陆晏浔声音暗哑,质问道:“姜溪晚,你和沈执是什么关系?”
借着醉意,陆晏浔说这话变得顺口多了。
姜溪晚还在气头上,手腕也被不知轻重的陆晏浔抓出了印子,自然不会给陆晏浔一点好脸色,“就是你想的那种关系。”
最终姜溪晚想到了什么,就直视着陆晏浔压抑了许久的眼神,而她不温不淡,慢悠悠地提了提自己身上的长裙,捎带点玩味地看着陆晏浔,说:“陆总怎么喜欢打听我和别人的私事?难不成是吃醋了?”
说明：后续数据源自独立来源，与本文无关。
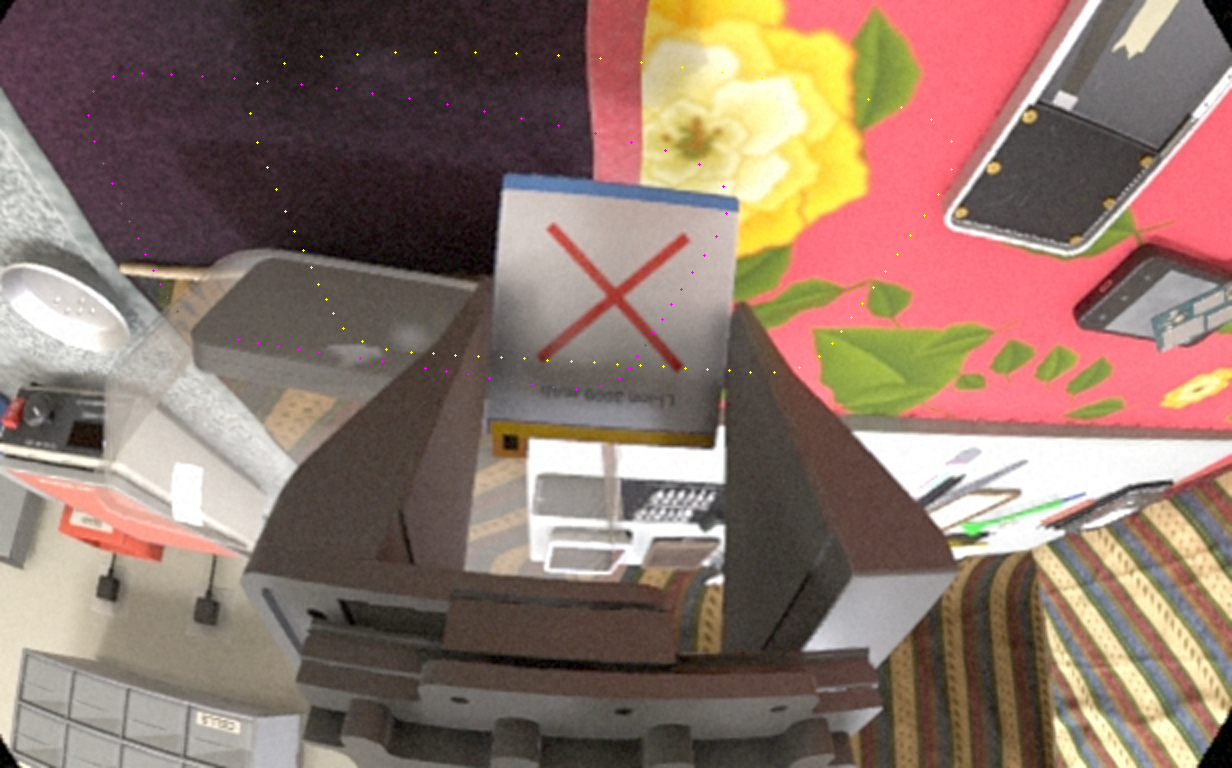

明明只是姜溪晚想要陆晏浔难堪,不自在才可以说出来的话。
但是却等到了陆晏浔很坚定,很认真的回应:“对,我就是吃醋了。”
姜溪晚见此晃了下神,最后那股酒味冲鼻而上,才反应过来这不过就是陆晏浔的醉话而已。
一个人喝醉之后说的话,第二天酒醒了陆晏浔自己都忘掉了都不一定。
怎么可以当真呢?
姜溪晚不屑一笑,对陆晏浔的这句话表现的一点也不相信。
再一次尝试着把陆晏浔从自己的身上给推开,“陆总,你喝醉了。”
陆晏浔听出来姜溪晚就是不愿意相信自己说的话,语气中似乎不怎么甘心,“晚晚,我就是不想看到你和沈执站在一起。”
像是一种对自己所有物的占有。
姜溪晚凝神望了陆晏浔片刻,先是一怔,旋即清清淡淡地一笑,道:“陆晏浔,你还是这么喜欢自以为是。”
“我又不是你的人,我为什么不能和沈执待在一起?”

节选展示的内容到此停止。